1959 play by Jack Gelber

The Connection is a 1959 play by Jack Gelber. It was first produced by the Living Theatre, directed by Living Theatre co-founder Judith Malina, designed by co-founder Julian Beck, and featured music by jazz pianist Freddie Redd.

==Synopsis==
The play has a play-within-a-play format, with characters Jim Dunn as the "producer" and Jaybird as the "writer" attempting to stage a production about the underbelly of society using "real" addicts. Some of the addicts are jazz musicians. They all (except for the "producer", "writer", and two "photographers") have one thing in common: they are waiting for their drug dealer, their "connection". The dialogue of the characters is interspersed with jazz music.

==Original cast==
Source:
- Jim Dunn – Leonard Hicks
- Jaybird – Ira Lewis
- Leach – Warren Finnerty
- Solly – Jerome Raphel
- Sam – John McCurry
- Ernie – Garry Goodrow
- 1st Musician – Freddie Redd (composer, piano)
- 4th Musician – Jimmy Corbett (bass)
- First Photographer – Louis McKenzie
- Second Photographer – Jamil Zakkai
- 2nd Musician – Jackie McLean (alto saxophone)
- 3rd Musician – Clyde Harris (drums)
- Harry – Henry Proach
- Sister Salvation – Barbara Winchester
- Cowboy – Carl Lee
- Man in audience – Martin Sheen (uncredited)

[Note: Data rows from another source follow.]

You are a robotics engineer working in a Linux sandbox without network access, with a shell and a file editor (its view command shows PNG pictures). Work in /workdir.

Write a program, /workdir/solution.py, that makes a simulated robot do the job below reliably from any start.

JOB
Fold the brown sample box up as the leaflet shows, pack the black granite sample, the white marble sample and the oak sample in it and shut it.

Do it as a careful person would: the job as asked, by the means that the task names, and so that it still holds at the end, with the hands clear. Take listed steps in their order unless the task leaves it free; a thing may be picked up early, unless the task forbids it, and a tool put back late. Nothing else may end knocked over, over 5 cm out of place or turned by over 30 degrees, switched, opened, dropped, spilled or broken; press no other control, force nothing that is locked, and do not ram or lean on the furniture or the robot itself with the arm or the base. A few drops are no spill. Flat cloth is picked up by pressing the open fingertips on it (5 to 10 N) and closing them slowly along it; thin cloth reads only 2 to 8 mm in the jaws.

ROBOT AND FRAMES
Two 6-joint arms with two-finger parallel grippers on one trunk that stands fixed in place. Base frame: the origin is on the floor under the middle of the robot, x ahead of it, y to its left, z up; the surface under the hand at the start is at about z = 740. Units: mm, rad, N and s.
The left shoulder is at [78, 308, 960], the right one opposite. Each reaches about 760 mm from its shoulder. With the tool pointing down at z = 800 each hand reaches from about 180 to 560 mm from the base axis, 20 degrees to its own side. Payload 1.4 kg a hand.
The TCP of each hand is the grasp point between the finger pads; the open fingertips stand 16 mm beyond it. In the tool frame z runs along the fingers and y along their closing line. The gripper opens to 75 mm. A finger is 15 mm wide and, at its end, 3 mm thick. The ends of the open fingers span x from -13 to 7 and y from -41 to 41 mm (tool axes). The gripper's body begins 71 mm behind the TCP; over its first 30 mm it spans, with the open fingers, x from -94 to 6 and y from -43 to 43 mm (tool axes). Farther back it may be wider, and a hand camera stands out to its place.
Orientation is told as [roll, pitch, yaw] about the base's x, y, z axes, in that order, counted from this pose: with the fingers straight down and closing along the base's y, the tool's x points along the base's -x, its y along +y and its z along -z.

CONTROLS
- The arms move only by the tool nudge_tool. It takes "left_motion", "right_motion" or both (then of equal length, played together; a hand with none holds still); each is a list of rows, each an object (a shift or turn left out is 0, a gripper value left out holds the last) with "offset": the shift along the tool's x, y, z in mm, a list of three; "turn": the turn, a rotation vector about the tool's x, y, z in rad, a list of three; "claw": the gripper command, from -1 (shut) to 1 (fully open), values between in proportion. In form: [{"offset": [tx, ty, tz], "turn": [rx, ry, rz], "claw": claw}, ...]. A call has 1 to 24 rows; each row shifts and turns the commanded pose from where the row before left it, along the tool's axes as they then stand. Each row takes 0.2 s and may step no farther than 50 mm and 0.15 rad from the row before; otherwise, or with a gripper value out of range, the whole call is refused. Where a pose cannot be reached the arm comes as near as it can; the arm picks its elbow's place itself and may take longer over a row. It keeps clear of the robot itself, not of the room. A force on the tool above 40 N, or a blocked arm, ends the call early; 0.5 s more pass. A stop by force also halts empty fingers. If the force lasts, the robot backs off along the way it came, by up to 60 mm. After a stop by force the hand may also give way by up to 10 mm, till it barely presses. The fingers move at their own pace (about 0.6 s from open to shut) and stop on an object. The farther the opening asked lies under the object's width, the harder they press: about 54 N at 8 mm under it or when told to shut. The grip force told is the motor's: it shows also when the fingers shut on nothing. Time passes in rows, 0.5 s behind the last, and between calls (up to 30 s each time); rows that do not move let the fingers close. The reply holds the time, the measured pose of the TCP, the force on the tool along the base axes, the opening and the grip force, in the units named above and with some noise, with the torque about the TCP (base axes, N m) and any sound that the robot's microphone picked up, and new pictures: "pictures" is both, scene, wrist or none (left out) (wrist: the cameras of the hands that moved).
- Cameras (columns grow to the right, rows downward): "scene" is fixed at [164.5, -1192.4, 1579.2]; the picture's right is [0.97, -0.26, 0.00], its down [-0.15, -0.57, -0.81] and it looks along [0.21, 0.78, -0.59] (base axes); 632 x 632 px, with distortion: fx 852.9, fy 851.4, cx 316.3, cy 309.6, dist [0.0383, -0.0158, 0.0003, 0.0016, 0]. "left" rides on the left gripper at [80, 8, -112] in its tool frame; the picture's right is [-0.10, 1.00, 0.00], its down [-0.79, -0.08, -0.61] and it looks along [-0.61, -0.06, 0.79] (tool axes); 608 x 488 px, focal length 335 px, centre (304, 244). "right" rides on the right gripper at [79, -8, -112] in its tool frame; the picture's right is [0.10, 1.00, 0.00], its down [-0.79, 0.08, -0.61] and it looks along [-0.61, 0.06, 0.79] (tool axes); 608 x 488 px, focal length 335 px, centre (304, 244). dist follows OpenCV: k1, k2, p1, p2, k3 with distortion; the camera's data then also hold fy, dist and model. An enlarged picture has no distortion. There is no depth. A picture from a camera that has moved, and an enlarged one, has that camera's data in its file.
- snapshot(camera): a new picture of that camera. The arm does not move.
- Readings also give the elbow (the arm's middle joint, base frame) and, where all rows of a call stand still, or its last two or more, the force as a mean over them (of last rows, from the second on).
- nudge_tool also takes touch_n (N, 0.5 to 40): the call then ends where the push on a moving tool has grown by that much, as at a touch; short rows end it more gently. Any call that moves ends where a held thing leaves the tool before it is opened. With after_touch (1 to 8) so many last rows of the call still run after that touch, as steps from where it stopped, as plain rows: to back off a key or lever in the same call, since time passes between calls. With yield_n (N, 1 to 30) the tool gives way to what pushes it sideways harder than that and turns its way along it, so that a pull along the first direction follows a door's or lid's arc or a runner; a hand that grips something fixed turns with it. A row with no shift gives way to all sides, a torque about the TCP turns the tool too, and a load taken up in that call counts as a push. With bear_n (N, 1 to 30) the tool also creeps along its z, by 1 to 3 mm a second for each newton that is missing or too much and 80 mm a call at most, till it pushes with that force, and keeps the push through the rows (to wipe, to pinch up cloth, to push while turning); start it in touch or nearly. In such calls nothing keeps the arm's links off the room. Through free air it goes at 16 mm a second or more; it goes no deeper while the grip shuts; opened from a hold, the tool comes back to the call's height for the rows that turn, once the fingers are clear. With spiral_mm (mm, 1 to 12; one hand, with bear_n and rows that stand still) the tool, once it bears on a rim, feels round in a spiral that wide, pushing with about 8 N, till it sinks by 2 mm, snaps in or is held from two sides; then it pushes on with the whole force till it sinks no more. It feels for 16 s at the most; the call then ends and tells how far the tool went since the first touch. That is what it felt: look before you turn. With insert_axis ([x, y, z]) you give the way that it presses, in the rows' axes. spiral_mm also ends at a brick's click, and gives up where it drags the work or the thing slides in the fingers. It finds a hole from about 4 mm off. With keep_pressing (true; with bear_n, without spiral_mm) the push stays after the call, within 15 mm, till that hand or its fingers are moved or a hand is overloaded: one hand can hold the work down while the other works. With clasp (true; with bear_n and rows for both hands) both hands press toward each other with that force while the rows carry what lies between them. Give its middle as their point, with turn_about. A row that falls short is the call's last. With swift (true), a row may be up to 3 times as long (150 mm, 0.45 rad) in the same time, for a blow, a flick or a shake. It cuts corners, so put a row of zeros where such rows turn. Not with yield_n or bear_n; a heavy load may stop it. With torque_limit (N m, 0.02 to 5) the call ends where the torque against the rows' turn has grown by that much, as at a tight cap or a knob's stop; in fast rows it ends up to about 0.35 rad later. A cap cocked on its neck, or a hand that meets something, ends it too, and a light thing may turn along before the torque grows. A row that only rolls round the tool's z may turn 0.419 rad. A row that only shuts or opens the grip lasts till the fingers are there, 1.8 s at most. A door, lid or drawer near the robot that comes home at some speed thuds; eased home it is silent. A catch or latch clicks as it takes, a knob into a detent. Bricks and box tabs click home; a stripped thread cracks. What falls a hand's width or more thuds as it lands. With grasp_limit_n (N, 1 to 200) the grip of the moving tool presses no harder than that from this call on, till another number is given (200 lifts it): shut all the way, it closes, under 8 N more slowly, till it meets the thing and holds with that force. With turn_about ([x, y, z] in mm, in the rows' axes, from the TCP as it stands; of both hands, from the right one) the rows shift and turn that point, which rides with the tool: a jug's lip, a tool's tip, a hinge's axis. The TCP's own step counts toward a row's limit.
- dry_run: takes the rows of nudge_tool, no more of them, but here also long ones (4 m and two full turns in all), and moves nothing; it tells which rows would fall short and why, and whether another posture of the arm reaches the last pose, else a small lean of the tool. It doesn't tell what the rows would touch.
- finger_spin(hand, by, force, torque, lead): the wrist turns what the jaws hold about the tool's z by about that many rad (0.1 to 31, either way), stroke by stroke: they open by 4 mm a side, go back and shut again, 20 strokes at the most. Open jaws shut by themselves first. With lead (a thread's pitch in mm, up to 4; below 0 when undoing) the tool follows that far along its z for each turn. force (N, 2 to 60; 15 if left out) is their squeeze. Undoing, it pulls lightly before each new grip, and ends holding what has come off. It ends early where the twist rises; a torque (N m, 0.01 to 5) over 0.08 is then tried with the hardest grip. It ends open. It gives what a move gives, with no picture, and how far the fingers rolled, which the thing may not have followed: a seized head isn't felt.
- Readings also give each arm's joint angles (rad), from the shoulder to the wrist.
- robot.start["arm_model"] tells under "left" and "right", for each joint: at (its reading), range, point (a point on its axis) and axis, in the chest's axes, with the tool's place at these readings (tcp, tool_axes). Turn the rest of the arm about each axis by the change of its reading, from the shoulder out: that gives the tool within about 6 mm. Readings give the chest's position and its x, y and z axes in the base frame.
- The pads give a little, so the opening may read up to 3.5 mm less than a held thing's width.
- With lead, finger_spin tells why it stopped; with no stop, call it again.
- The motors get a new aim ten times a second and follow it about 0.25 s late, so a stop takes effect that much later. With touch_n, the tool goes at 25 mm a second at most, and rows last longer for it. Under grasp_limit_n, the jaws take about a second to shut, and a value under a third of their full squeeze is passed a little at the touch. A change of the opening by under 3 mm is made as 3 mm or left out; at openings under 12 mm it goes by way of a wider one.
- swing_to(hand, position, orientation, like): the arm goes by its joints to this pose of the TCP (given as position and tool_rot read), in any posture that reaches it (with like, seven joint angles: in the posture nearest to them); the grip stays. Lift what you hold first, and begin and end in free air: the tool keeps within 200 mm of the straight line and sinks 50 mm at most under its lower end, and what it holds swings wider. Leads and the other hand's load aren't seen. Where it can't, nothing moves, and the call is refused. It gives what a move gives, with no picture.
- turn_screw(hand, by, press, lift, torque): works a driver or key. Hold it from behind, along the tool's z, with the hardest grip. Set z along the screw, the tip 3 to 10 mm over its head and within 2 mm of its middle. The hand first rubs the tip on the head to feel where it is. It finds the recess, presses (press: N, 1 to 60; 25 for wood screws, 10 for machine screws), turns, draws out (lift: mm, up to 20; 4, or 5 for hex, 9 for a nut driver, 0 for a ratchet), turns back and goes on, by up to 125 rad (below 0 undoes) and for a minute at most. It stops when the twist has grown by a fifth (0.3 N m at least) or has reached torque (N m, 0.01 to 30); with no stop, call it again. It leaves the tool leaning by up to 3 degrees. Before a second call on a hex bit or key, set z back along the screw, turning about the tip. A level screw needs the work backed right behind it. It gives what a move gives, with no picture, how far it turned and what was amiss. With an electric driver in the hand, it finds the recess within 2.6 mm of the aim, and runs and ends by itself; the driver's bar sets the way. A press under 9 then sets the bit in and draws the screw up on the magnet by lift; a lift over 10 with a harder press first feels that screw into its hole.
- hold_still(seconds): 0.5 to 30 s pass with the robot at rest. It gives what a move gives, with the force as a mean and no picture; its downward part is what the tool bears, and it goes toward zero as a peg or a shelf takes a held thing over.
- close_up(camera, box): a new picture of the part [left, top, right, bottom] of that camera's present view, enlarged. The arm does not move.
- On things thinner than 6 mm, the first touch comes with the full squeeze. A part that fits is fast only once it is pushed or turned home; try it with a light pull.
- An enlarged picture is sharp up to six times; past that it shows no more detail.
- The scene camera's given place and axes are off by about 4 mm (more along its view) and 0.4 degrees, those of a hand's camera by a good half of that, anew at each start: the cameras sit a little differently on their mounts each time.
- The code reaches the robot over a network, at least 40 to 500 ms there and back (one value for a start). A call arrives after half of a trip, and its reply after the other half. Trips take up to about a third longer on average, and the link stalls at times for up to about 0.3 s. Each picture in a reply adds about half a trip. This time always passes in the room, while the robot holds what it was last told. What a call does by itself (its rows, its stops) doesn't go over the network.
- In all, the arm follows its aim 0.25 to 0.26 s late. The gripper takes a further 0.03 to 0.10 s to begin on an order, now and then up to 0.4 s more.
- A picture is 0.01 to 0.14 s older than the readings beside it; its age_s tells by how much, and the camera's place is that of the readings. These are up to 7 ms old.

==Original production credits==
- Written by Jack Gelber
- Directed by Judith Malina
- Designed by Julian Beck

== Other performances of The Connection ==
=== Revised Cast, 1961 ===
Redd's score, new cast
- Freddie Redd, composer/piano
- Howard McGhee, trumpet
- Tina Brooks (originally Jackie McLean's understudy), tenor saxophone
- Milt Hinton, bass
- Osie Johnson, drums

=== Touring Cast, 1961/62 ===
Score by Cecil Payne and Kenny Drew, Conducted by Cecil Payne
- Cecil Payne, baritone sax
- Clark Terry, trumpet
- Bennie Green, trombone
- Duke Jordan, piano
- Ron Carter, bass
- Charlie Persip, drums

=== Los Angeles Production ===
The score to accompany the Los Angeles production was performed by Dexter Gordon who also played "Number One Musician". He later recorded several pieces from this production for his Blue Note release Dexter Calling... (1961).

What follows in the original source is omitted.